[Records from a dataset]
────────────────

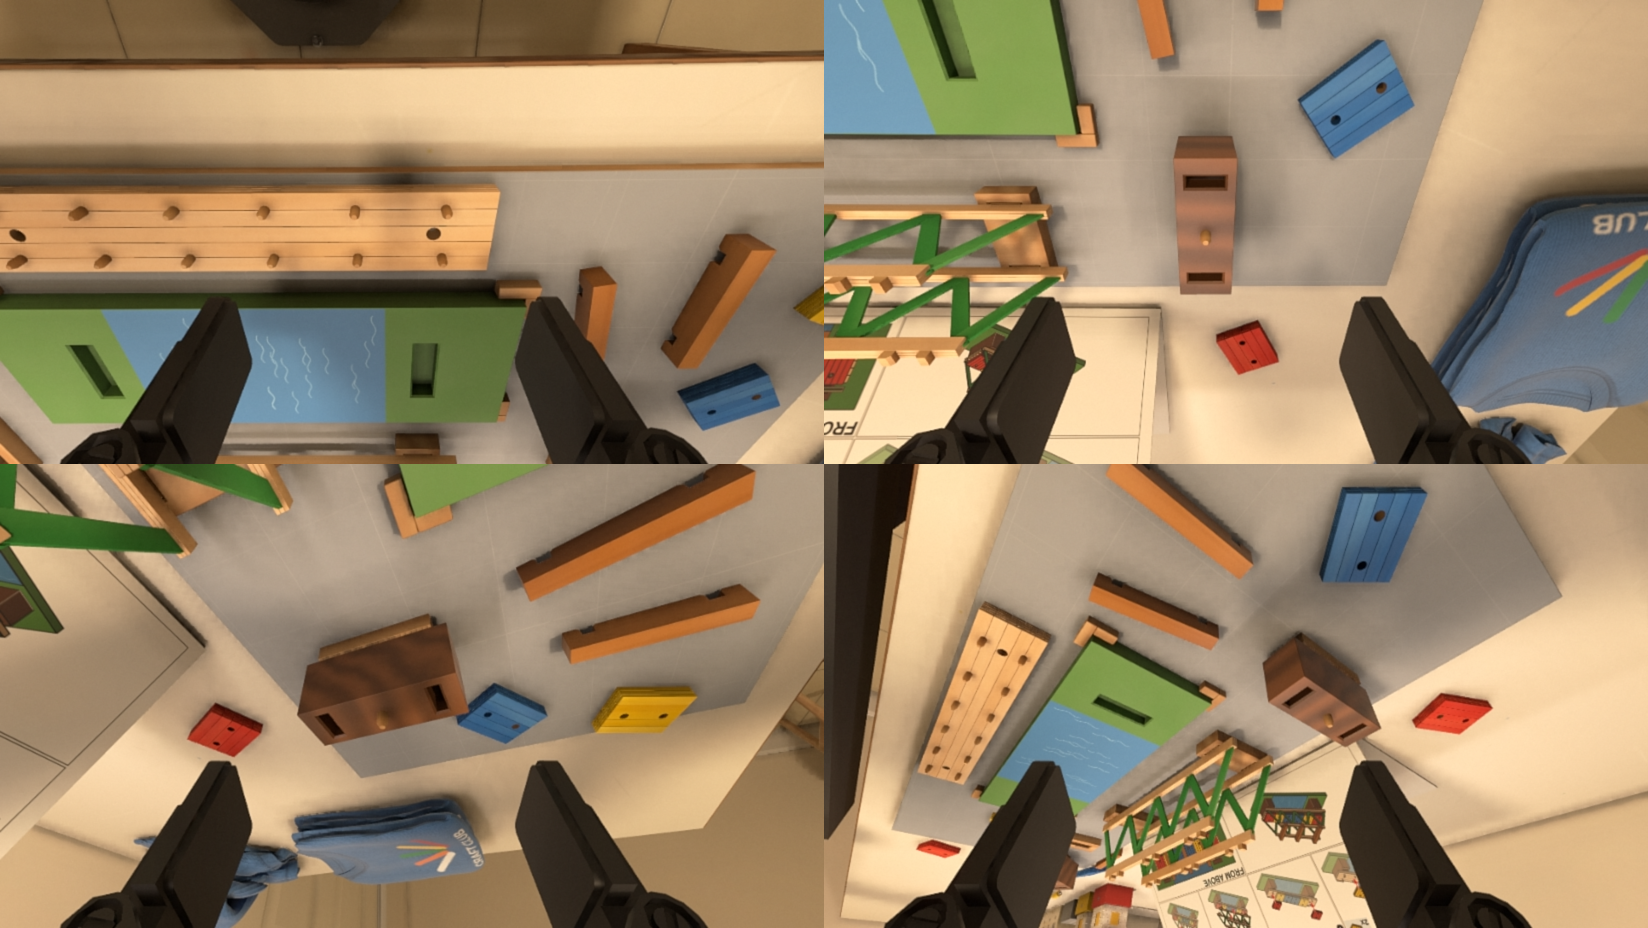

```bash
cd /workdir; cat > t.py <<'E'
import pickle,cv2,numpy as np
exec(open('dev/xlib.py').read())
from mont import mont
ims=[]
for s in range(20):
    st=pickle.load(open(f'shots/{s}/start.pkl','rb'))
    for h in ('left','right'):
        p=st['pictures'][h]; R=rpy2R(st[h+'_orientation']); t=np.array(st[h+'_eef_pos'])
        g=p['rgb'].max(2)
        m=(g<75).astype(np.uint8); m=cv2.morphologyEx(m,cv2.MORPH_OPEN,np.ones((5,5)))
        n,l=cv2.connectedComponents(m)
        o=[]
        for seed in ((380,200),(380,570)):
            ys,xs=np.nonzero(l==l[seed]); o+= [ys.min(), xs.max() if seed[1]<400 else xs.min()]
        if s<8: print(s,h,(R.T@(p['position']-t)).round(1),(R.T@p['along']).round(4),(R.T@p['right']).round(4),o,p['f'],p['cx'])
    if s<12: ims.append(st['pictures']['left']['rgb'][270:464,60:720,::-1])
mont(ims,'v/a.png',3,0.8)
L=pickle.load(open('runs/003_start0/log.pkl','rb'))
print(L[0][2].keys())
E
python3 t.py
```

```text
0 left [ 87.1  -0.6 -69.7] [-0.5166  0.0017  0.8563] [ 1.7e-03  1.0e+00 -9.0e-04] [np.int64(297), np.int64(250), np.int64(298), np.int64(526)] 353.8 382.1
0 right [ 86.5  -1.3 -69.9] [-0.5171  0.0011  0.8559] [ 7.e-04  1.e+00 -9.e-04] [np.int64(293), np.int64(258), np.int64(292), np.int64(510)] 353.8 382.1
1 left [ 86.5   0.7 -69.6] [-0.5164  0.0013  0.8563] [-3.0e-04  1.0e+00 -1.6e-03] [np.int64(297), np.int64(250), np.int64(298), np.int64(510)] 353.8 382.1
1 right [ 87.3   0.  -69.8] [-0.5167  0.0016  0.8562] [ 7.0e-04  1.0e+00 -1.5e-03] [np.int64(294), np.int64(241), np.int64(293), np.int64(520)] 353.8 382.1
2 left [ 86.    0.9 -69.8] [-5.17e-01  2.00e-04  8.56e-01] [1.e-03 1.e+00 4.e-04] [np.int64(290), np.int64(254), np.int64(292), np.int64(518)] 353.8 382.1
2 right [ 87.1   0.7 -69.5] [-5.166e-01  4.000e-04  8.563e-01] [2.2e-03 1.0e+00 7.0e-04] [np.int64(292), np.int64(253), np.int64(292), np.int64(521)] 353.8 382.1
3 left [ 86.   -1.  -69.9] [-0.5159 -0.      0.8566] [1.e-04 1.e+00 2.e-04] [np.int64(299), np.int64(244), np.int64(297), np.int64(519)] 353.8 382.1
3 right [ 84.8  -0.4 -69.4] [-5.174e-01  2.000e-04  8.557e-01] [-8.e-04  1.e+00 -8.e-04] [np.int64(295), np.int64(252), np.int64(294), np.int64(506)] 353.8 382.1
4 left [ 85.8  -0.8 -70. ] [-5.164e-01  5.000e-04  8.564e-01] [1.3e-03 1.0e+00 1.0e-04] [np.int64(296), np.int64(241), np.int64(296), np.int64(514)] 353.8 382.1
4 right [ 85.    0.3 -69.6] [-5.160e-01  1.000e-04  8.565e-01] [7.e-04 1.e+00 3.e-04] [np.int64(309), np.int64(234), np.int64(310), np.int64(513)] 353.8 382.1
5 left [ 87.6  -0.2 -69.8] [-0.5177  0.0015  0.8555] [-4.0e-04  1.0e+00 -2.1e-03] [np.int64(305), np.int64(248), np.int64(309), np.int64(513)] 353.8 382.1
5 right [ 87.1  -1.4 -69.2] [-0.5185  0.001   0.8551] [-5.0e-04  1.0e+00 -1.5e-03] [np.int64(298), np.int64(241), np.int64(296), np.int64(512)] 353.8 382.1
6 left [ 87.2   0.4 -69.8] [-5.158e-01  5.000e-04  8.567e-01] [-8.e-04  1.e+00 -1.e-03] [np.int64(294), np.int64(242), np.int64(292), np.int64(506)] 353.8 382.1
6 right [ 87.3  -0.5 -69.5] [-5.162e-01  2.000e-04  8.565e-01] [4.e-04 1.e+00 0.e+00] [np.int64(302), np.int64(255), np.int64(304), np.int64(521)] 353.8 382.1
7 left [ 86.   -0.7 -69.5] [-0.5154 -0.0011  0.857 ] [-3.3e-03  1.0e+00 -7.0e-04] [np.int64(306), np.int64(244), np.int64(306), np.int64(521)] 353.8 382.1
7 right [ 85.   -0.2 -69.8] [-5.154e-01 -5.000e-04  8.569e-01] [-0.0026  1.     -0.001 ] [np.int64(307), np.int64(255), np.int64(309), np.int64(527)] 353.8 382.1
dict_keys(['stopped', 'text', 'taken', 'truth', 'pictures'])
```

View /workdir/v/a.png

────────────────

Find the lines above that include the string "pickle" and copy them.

import pickle,cv2,numpy as np
    st=pickle.load(open(f'shots/{s}/start.pkl','rb'))
L=pickle.load(open('runs/003_start0/log.pkl','rb'))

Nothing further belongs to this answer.